House debates
Wednesday, 19 March 2008
Infrastructure Australia Bill 2008
Consideration of Senate Message
6:59 pm
Warren Truss (Wide Bay, National Party, Shadow Minister for Infrastructure and Transport and Local Government) Share this | Hansard source
We have heard nothing new from the minister for Infrastructure in his response to amendments passed by the Senate to the Infrastructure Australia Bill 2008. What he has just said is basically the same as what he said earlier in the week when rejecting the opposition’s proposals in relation to this bill. We have agreed to the passage of the bill. We are trying to make it better. Frankly, when the minister made these comments a few days ago, I explained to the House why they were inaccurate. I am particularly disappointed that he does not seem to have listened to a single word of what was said in the Senate.
He has not listened to a single word that the opposition has uttered in an effort to improve this legislation. He is just using the brute force of numbers in government to push this legislation through. I would remind him that he does not have the numbers in the Senate. Therefore, we have a capacity to prevent the whole bill from progressing, if he is not prepared to listen constructively to good ideas when they are put to him. These ideas are good. They are not designed to destroy the bill.
To suggest that transparency would be reduced as a result of requiring the minister to ask Infrastructure Australia for their views on who should be appointed to be the infrastructure coordinator is a nonsense. He can still engage in the process that the government are putting in place in relation to appointments and do this as well. What we are trying to do is to avoid a situation where the minister may appoint somebody who is unacceptable to Infrastructure Australia, someone with whom they cannot work. That would be a silly thing for the government to do. They really need to have somebody who is going to be part of a team and work effectively to deliver the objectives of the bill. Why not ask them for their views on potential candidates or to put some ideas forward themselves? You can still go through your merit selection process and you can still go through the process of writing to the Prime Minister if the minister wants to overturn the recommendations.
The government is basically saying, ‘Trust the minister, and if you have any doubts about the minister then trust the Prime Minister.’ I do not think that this is a particularly adequate high jump—if you do not trust the Labor minister then trust the Labor Prime Minister. I do not think that process is as transparent and as rigorous as the one adopted by the previous government when it comes to choosing people for important positions. We also had a process that involved more substantial scrutiny than that proposed by the government in relation to this matter.
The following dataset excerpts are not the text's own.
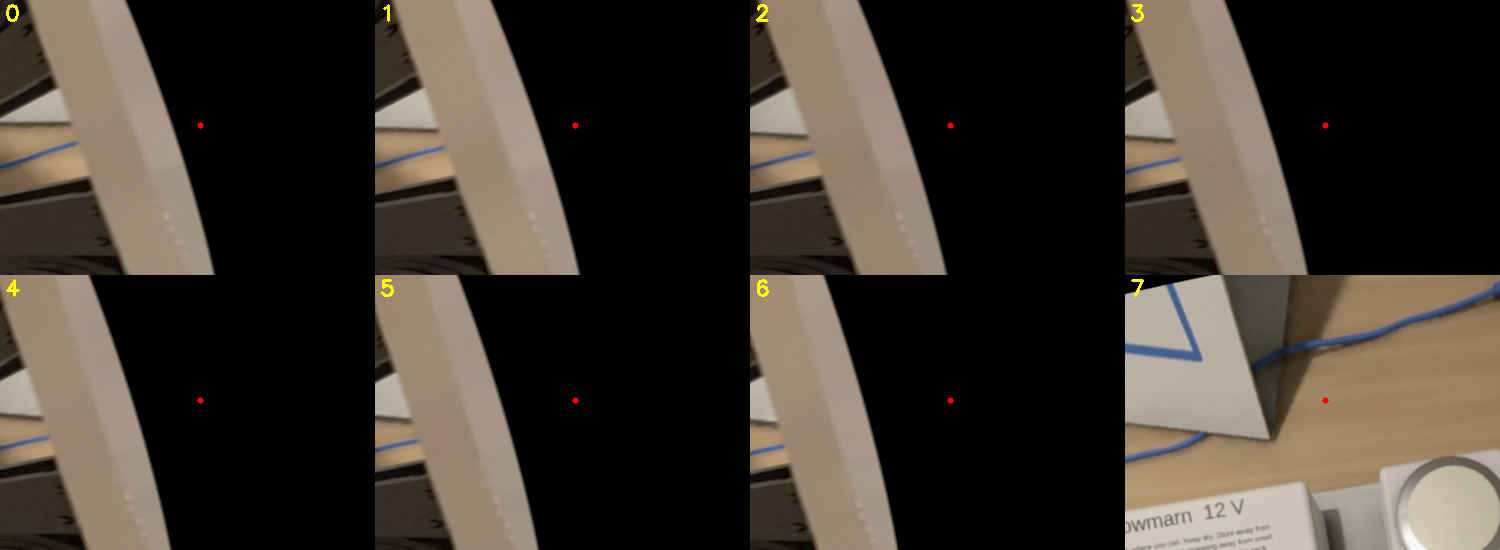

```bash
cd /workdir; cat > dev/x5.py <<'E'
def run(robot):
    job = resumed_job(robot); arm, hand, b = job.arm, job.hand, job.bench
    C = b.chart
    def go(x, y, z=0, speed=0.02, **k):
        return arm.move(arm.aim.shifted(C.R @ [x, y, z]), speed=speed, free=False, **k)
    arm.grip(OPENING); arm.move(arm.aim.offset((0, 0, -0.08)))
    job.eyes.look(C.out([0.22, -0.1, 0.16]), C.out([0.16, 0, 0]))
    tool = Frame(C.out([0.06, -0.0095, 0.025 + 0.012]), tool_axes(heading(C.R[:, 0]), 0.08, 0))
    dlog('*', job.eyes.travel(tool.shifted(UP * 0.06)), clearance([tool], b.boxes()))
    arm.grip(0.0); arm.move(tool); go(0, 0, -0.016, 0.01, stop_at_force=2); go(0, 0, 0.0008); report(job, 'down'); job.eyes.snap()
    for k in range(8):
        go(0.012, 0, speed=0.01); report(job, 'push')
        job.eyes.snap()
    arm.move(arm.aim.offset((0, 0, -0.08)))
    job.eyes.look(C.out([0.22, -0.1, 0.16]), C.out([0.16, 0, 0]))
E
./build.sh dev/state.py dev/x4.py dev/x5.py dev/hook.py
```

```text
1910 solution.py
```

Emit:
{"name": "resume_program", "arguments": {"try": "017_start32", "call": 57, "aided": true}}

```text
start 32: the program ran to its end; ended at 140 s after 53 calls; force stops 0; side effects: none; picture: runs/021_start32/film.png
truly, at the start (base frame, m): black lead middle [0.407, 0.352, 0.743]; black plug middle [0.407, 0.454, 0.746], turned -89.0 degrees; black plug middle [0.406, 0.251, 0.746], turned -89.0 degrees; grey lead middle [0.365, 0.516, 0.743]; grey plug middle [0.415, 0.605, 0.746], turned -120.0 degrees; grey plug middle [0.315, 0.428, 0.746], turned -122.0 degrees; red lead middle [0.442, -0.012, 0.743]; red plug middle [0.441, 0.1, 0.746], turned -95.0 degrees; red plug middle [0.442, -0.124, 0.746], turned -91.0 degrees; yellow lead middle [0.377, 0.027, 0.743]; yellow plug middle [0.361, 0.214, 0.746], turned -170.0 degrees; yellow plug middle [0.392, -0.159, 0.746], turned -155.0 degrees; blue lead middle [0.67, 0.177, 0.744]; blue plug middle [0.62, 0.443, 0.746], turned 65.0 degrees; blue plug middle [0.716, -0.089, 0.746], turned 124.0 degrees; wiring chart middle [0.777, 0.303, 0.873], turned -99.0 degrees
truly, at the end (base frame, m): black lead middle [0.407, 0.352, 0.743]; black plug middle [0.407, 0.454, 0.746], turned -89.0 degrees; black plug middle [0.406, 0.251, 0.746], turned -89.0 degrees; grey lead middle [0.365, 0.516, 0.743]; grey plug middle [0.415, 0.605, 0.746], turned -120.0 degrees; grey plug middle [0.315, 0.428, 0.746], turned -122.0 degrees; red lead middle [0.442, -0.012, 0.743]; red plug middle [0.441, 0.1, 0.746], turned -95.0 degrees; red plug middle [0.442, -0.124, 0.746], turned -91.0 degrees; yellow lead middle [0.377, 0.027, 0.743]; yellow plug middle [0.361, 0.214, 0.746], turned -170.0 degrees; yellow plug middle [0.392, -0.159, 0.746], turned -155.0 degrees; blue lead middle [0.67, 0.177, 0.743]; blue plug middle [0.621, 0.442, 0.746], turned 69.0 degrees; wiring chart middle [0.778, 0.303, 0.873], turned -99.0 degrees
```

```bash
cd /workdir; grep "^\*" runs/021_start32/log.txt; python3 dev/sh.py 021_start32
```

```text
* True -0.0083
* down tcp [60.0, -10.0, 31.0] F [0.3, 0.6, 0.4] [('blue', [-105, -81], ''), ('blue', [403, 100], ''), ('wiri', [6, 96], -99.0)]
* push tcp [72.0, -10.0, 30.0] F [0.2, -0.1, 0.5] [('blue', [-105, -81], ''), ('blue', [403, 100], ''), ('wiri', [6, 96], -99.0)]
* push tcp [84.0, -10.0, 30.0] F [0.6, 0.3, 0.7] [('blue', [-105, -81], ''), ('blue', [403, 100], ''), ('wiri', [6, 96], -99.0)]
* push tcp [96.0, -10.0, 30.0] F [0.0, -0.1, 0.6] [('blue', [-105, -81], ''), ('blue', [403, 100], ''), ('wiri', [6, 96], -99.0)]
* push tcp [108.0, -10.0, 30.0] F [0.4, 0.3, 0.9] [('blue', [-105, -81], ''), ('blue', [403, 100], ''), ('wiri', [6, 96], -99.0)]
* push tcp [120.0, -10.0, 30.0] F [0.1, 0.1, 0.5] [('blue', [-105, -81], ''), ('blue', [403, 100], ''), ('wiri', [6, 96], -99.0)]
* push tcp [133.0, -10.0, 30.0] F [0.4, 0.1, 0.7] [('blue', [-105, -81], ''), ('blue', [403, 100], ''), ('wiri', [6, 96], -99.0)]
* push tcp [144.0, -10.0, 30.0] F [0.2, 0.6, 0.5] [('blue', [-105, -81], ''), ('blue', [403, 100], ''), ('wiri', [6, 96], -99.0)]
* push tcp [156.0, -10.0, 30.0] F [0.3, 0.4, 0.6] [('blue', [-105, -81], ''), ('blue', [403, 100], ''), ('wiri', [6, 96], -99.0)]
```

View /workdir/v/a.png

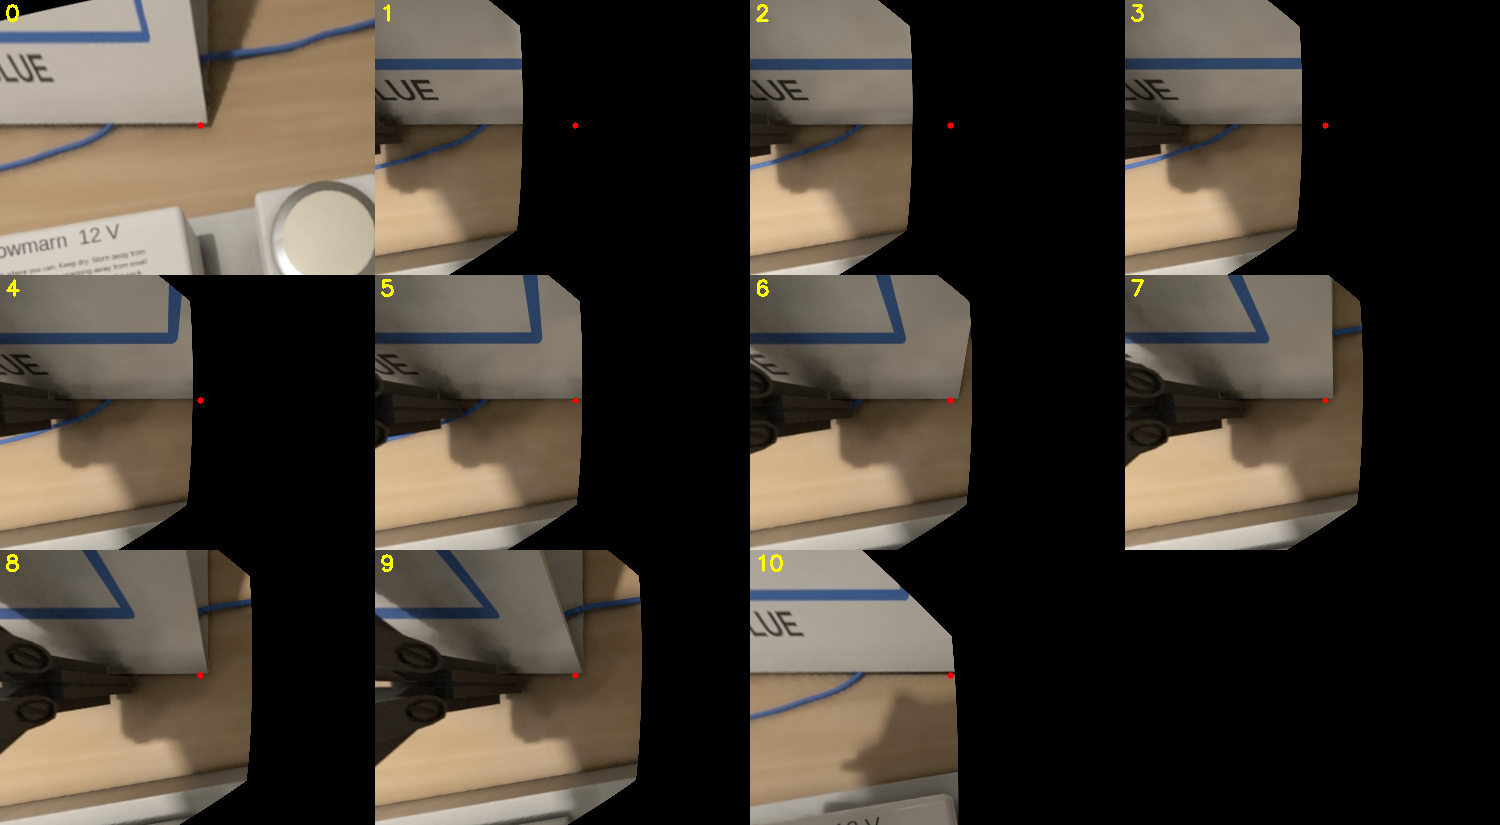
The opposition amendments do not in any way affect the changes that the government is proposing in relation to its own appointment process. That can still go ahead. What we are constructively suggesting in these amendments is that the government should also consult Infrastructure Australia in relation to appointing the infrastructure coordinator.
In relation to the earlier issues about the powers of Infrastructure Australia to undertake examinations on its own volition, the minister suggested that it would waste the time of Infrastructure Australia and that it would be too busy doing things that were not important. If Infrastructure Australia thinks those things are important, they are important and should be undertaken. Of course, Infrastructure Australia still retains all of its obligations to do what the government wants it to do, but we are just suggesting that it also ought to be able to initiate its own inquiries. That is a pretty reasonable request. It gives it the opportunity to deal with a whole range of issues that the minister may otherwise not be prepared to include. It can be genuinely independent. If it is just going to have to do everything the minister says it should do then one has to really question whether this organisation will have the capabilities to effectively deal with projects in a non-partisan way. If it is just going to be a tool of the government then why bother having it at all? If it is going to be a genuine inquiry body that will audit issues fairly and reasonably and take up assessments of the key infrastructure issues of the country, it has to be able to take some initiatives of its own. I find it amazing that the government wants to constrain its activities in this way.
There is also the capacity for the minister to give Infrastructure Australia additional directions. We think it is quite reasonable (Extension of time granted) that, if the minister wants to give it additional functions, those sorts of functions should also be subject to parliamentary scrutiny, in the same way as the functions that are being authorised in this legislation are in fact approved by the parliament. The minister says that it somehow or other reduces transparency. Again, this is a nonsense. The minister’s proposals will in fact reduce transparency, because we will only find out about whether or not a new function has been added to the workload of Infrastructure Australia in its annual report—a year or more later. If you are genuinely interested in transparency rather than covering up then you would be keen for these sorts of issues to be laid on the table of the parliament so that everyone can be made aware of the concerns and the new issues to be addressed can therefore have meaningful input into that process.
I think that the opposition amendments are constructive. They are a way to improve the bill. They ought to be embraced by the government because they will make Infrastructure Australia work better. In the other house, a very large number of amendments were moved, including a wide range from the Greens, the Democrats and others who sought to extend the work of Infrastructure Australia to a whole range of additional activities. The Liberal and National party senators joined with the government in rejecting those amendments. I believe we have entered the debate on this issue in good faith and I encourage the minister to respond also in good faith and take up these amendments, approved by the Senate, because they make the bill better and will give Infrastructure Australia a much better opportunity to undertake its functions in the public good.